The E-R editorial opened its latest column by stating: "The city of Chico has always had liberal leanings, but now the county is following suit."
Not really. The City of Chico has not always had liberal leanings.
The City of Chico only recently - I believe within the last 10 years - had a Democratic Party registration advantage.
Like most of the country, the City of Chico has a significant and growing independent voting population whose leanings are difficult to assess but I've always felt were pragmatic, non-ideological moderate voters.
Today's Scrabble word is hondle, or to haggle, which is what some people do when they bargain shop.

Dan,
Mere is a more complete picture. Makes yous ee red doesn't it?
http://www.boston.com/news/politics/2008/articles/2008/11/06/popular_vote_pop/
Anthony -
Most of those vast red areas are counties with very little population, so your map presents a distorted view of the election results. I suggest this page for a more complete picture, particularly the population cartograms. There's a nice discussion here about distorting election results with county maps.
The latter link also mentions the book How to Lie with Maps, which I highly recommend.
Makes you see blue, doesn't it?
Ah Chuckles, please don't lecture me about maps or suggest that I'm posting "lying maps". That's disengenuous.
Give me a little credit there. I know about the population distribution of the USA. I work with maps daily.
The point is, if you are showing maps counting "counties won", as Dan did with his original posted map, then the maps I posted is just as valid. I'll also point out lots of those red counties in California also have very little population...Modoc and Lassen for example. Riverside, San bernadino, southern blues, are mostly desert, also with low population density/sq mile.
"Distorted view" works both ways. I can claim the very same thing about the California map for the same reason. But I didn't. I simply suggested a "more complete picture" which does in fact show all USA counties that swayed red and blue. There's no distortion if the intent is only to show counties that had the majority of Democrat/Republican votes.
The voting data is real and as presented, as counties, accurate for both the California and USA maps.
Your issue is that you don't like the area presented, which again is not counties.
Talk about distortion though, that link you provided has the population weighted cartograms are the most useless maps I've ever seen.
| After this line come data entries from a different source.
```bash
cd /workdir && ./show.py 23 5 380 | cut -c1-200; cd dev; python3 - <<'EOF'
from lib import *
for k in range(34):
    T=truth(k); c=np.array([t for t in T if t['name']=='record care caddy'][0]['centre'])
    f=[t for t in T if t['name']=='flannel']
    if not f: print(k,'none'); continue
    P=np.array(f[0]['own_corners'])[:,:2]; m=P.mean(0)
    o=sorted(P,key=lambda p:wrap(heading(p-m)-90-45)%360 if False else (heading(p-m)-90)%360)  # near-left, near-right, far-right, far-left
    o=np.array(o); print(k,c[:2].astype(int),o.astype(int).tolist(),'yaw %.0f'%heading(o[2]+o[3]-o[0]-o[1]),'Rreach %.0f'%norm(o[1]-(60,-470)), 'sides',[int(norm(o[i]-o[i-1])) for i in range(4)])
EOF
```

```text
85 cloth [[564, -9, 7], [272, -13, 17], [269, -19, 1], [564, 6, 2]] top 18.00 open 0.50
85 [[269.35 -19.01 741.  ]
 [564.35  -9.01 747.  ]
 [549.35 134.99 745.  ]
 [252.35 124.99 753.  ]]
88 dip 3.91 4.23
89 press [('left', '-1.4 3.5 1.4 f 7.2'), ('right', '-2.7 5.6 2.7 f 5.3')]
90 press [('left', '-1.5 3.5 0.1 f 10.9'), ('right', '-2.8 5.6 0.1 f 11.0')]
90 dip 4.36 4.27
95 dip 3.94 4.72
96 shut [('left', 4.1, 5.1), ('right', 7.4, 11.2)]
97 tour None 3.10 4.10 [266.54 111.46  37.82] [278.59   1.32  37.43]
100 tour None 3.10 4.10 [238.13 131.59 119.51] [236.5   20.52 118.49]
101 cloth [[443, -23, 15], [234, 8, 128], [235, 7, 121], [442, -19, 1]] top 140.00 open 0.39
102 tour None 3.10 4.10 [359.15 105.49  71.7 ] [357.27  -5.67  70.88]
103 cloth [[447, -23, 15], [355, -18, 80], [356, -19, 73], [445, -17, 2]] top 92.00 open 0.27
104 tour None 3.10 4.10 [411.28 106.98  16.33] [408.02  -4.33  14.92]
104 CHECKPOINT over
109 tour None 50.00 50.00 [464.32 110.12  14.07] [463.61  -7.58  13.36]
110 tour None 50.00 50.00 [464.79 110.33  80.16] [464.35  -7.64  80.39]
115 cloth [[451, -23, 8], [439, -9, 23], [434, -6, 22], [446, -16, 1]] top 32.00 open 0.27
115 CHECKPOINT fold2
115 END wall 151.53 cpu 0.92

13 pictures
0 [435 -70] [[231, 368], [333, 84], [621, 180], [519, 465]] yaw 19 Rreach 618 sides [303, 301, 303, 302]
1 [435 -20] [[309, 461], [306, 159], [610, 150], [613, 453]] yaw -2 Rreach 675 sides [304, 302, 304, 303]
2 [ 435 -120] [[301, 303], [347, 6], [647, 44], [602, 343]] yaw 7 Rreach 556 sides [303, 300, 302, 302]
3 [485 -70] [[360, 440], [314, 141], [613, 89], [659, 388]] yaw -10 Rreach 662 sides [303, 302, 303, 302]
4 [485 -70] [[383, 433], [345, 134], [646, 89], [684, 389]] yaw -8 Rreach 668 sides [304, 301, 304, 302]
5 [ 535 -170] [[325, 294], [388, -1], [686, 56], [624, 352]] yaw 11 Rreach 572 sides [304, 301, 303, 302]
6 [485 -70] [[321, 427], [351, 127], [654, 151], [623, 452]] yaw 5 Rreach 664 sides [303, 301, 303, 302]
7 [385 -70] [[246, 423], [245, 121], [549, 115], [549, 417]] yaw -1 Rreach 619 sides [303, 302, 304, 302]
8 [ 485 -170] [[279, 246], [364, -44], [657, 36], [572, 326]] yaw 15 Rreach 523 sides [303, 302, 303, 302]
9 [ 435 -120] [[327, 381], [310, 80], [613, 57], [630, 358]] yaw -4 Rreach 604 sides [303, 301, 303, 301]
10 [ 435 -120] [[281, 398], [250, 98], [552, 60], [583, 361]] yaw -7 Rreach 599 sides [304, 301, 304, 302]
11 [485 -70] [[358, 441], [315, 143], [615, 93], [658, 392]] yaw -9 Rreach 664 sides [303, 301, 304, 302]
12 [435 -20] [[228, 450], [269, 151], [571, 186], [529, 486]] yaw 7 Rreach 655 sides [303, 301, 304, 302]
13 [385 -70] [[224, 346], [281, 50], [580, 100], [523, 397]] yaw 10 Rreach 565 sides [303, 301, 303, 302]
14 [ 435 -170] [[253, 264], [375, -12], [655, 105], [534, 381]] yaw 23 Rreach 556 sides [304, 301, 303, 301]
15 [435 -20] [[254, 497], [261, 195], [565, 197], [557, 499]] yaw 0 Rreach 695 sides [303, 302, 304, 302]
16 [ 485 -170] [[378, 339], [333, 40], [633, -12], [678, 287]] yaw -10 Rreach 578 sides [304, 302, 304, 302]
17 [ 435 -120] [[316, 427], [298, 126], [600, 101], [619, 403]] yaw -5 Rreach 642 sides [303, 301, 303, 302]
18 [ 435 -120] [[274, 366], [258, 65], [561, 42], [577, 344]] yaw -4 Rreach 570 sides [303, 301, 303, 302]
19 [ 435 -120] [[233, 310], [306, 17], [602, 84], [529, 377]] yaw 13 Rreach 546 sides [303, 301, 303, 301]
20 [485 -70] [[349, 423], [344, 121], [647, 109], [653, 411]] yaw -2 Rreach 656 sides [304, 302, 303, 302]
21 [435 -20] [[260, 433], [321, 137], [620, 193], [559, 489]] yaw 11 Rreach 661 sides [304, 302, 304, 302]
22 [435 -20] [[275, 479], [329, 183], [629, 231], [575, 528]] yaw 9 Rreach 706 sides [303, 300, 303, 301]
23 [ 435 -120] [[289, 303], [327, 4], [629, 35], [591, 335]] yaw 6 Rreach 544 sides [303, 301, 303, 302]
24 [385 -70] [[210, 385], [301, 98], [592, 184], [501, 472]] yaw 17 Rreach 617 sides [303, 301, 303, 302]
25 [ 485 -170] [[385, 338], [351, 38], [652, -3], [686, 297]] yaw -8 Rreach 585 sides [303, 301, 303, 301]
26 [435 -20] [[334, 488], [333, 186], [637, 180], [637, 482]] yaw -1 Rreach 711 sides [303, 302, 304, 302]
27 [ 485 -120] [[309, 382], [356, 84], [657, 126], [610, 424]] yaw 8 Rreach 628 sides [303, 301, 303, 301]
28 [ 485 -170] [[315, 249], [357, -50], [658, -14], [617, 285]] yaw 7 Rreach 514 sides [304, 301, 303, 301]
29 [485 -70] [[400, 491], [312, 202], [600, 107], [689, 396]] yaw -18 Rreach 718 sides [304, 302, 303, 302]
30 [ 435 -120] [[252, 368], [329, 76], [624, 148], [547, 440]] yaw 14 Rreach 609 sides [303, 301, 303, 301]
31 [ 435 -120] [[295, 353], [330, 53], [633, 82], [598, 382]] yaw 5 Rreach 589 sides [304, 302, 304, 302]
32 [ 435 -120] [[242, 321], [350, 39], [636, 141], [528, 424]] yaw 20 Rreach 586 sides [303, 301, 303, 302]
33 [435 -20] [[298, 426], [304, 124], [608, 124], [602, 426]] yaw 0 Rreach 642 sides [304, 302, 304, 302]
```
This one looks like a bad acid trip:
http://www-personal.umich.edu/~mejn/election/2008/countycartnonlin384.png
Only a statistics wonk could claim that type of paint spin art reflects anything useful. Maybe we'll see it in the next Bob Mulholland mailer, or maybe it is Salvador Dali's melted view of the election results. Could be a new art peice for downtown. let's get Gregg Payne on it.
For fun try publishing those in the paper, or put them on TV and tell the general population the take on them...yeah that will work. Heh.
How to lie with maps, indeed.
Anthony -
I stand by what I said.
BTW, I assume you posted a map of all US counties, evidently because "you [didn't] like the area presented." It was a bit of a leap, given that Dan and the E-R was discussing California (not US) county voting trends. So here's another leap, showing a "more complete picture" of how the entire world would have voted in this last US election, if they could.
Makes you see blue, doesn't it?
The map linked stating the entire world's position has no relevance to this entire thread. The world doesn't get to, and has no right to, vote in this matter. Again, someone who supports blue strays from the facts to distract from them. Anthony is right to post the complete picture. The original picture shows California broken down, with the states surrounding it not done. If one is going to break it down by counties, the complete picture has a right to be shown as well.
It would actually be really cool, and quite interesting, to see it broken down per square mile (or some other distance). I believe that would really show the urban bias of the blue shade.
BTW--If I were living somewhere other than the greatest country on this earth, I would want Obama to win as well. What makes your enemy weaker, makes you stronger would be my thinking.